I'm looking for a sat meter that will tell me what satellite I'm on. I am also looking for the cheapest one.
Thanks.
Thanks.
Phottoman said:I can tell you how I found the satellites I wanted.
Set up your dish and find a signal, any signal. Blind scan that satellite and determine what bird you are on. Use LyngSat as your guide to see where you are and what you are receiveing.

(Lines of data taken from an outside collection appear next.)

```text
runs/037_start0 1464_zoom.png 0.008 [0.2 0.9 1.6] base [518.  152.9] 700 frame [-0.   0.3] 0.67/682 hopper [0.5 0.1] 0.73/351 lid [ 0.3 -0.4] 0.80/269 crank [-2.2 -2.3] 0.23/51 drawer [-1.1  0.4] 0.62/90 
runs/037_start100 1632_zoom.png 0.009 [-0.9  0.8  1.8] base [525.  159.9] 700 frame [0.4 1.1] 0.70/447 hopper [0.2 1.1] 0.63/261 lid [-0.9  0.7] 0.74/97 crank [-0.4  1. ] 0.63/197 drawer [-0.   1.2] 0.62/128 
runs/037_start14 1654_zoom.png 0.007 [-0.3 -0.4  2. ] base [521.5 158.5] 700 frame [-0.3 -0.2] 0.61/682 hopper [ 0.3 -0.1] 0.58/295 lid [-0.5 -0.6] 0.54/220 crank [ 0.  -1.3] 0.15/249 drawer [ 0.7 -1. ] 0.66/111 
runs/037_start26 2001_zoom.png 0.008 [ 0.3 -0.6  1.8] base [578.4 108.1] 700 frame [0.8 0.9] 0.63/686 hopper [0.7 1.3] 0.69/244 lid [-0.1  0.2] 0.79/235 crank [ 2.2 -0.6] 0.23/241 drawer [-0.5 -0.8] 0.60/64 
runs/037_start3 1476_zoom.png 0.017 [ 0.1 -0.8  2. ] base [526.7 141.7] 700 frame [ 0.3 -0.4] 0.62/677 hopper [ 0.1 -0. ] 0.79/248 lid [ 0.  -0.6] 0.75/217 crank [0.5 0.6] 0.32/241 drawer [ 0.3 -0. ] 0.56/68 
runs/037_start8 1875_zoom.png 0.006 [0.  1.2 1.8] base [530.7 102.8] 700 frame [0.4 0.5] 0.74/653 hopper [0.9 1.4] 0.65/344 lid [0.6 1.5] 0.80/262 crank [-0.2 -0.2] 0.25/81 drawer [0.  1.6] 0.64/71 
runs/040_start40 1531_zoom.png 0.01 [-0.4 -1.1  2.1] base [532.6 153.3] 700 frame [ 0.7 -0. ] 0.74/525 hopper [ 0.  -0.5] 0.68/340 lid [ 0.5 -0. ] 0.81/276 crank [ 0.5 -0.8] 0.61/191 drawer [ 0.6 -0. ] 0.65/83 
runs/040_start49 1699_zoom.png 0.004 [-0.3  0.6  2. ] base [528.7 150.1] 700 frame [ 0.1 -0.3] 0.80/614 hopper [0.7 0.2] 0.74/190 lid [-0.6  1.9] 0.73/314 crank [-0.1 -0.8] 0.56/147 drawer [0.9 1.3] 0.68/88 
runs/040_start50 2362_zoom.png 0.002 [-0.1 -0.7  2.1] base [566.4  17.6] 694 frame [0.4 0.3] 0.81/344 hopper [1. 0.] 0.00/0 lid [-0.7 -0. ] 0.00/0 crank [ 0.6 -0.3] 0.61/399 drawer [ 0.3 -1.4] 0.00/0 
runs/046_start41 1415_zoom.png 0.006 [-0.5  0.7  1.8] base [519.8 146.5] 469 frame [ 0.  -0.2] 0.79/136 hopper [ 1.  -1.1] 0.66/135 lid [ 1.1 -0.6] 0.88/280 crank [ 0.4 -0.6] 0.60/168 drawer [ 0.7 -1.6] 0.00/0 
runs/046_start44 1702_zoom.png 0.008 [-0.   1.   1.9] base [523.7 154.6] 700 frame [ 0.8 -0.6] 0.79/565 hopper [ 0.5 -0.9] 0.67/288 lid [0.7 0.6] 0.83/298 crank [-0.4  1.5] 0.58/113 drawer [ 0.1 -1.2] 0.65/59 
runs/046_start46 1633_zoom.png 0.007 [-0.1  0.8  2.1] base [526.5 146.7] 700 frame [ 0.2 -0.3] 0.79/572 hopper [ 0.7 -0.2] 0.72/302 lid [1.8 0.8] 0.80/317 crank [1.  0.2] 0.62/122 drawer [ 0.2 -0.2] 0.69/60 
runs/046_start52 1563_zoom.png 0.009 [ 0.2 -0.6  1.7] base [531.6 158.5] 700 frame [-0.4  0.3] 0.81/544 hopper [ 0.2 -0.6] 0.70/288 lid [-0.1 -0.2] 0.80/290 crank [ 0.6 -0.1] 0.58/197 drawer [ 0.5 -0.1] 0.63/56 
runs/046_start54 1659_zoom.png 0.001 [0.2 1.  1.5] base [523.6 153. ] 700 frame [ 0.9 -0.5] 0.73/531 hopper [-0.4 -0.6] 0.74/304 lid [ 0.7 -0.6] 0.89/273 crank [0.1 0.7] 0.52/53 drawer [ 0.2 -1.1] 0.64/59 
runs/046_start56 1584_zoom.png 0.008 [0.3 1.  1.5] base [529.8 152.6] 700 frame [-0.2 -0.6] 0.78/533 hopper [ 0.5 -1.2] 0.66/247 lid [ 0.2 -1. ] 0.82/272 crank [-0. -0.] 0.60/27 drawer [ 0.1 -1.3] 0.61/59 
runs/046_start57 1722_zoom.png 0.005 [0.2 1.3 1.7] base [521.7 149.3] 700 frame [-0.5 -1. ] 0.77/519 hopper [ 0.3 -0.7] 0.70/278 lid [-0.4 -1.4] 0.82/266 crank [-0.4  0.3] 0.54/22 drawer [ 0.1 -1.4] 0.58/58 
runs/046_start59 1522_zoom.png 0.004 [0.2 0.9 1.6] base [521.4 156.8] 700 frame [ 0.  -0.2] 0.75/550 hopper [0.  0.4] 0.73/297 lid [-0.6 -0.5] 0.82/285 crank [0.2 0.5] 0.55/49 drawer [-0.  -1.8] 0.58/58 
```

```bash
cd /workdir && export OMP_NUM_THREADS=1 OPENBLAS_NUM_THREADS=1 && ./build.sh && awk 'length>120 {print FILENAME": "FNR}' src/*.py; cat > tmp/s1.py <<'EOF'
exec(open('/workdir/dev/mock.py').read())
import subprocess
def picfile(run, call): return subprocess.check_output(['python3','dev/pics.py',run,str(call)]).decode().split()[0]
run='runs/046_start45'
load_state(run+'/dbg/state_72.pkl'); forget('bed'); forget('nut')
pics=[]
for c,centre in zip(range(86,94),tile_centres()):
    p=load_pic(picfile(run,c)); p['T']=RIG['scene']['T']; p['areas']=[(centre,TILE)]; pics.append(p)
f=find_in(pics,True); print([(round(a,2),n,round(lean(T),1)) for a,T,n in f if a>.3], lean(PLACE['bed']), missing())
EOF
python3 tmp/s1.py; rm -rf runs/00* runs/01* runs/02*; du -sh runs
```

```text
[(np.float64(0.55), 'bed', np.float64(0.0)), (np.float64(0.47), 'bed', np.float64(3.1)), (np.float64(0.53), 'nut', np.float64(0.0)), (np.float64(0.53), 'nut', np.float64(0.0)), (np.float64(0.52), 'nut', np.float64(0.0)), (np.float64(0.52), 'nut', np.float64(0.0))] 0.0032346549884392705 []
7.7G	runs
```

THEN, while on a channel on that sat, move your dish with the motor either East or West, makes no difference, until you lose the signal you are watching. Look on LingSat to see what sat you should be getting in the direction you moved the dish. Since most of the satellites are close enough together once you lose one sat you are on or very close to the next sat. Do a blind scan using the next satellite's name, and see what you get.
Look at the signal strength of what you are receiving, try to improve that by moving the dish a little more in the direction you are looking, and do a re-scan.
Save each sat as you find them.
Keep doing this until you are happy with what you are receiving. A heck of a lot cheaper than ANY meter out there, and you have pride in knowing that you did it yourself.
Photto
Mikey11
That method works fine for a pizza dish, but for aiming at some FTA sats it may be trickier.
I never owned one, but from what I understand from reading about the Super Buddy, it is designed primarily for the DBS markets. DBS birds identify themselves. But you can customize the sat map in the device for your area and tell the device how to identify FTA birds you run across.
I created a custom list with the channel editor for my Pansat 2700A with TPs for all the satellites I'm interested in and I can zero in pretty quickly. I like taking the 2700 for a tool and small TV outside with me. Maybe a bit bulky but it works for me.
All I use my 2700 for now is aiming. It works well, but I wish it had a steadier meter. Pansats seem to have very jumpy meters...
More economical solution would be one of these Multifeed Calculators found on the web. Some give quite accurate LNB angles and positions relative to a central LNB in the dish focal point.For a fixed dish with more than one LNB/F now that's another story, that's why I getting a FS1 meter this summer as it should make setting up a fix dish easier.